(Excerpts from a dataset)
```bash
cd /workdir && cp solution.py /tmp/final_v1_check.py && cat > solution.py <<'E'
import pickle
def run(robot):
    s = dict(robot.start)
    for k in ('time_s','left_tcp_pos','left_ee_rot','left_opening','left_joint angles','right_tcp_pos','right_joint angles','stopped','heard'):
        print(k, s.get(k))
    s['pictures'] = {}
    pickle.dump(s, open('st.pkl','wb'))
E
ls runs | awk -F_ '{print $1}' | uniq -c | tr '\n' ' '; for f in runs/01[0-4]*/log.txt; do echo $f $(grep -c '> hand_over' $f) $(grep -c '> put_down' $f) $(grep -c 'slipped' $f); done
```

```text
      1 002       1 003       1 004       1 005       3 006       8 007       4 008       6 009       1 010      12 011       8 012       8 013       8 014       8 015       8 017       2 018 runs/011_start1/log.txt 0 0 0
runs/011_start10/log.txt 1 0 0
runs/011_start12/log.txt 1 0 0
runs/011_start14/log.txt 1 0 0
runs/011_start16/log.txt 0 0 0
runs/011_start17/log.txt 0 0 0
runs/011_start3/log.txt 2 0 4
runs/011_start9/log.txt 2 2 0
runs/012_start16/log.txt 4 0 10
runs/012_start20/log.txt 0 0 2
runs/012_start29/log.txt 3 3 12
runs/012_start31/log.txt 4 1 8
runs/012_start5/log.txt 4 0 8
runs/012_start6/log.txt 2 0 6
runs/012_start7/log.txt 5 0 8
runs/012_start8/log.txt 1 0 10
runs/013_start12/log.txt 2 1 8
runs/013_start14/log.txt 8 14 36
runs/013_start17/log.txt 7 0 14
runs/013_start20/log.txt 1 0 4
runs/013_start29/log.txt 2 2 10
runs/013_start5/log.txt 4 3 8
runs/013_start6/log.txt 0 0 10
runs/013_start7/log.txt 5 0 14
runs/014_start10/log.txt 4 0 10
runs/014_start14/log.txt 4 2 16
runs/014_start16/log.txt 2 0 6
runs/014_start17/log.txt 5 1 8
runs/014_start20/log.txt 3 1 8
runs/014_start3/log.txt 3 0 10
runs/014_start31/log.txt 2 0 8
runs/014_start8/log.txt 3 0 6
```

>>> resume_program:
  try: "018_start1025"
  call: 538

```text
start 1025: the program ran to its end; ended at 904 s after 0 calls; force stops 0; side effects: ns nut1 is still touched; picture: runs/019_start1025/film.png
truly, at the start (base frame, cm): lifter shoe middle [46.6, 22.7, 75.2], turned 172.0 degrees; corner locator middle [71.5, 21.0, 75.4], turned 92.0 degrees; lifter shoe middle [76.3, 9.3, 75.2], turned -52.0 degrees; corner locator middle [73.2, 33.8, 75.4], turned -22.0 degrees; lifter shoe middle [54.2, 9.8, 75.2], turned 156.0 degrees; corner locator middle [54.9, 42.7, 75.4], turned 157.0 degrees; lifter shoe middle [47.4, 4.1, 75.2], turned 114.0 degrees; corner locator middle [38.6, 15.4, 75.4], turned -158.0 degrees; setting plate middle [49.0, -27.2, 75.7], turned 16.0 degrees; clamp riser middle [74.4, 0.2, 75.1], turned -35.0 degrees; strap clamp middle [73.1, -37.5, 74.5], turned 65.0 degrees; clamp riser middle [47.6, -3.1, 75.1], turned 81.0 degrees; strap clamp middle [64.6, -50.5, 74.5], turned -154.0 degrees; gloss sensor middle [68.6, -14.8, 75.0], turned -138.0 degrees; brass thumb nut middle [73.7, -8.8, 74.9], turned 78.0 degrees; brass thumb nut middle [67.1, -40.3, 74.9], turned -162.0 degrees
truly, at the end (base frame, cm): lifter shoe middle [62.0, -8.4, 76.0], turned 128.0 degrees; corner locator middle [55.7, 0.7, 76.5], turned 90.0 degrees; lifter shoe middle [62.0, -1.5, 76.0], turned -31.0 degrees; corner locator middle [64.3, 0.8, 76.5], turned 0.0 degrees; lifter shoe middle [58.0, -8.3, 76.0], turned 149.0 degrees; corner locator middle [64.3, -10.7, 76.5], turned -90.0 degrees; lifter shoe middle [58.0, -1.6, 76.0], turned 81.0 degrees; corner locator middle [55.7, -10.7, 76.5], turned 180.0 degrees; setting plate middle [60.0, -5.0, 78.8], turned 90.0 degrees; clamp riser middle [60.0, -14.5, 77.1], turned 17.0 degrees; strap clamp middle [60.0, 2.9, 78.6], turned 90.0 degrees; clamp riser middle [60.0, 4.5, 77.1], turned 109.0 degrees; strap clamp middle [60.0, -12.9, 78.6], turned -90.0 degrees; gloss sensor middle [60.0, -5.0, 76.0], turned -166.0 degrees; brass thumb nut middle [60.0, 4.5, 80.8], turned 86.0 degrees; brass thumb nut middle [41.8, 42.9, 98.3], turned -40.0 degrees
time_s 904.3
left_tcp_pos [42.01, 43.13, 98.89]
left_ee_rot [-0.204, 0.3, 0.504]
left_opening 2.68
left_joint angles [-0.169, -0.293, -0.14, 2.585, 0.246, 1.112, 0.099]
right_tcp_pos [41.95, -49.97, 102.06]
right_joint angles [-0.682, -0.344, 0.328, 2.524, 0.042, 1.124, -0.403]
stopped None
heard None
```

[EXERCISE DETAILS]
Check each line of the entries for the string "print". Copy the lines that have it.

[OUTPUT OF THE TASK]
        print(k, s.get(k))
ls runs | awk -F_ '{print $1}' | uniq -c | tr '\n' ' '; for f in runs/01[0-4]*/log.txt; do echo $f $(grep -c '> hand_over' $f) $(grep -c '> put_down' $f) $(grep -c 'slipped' $f); done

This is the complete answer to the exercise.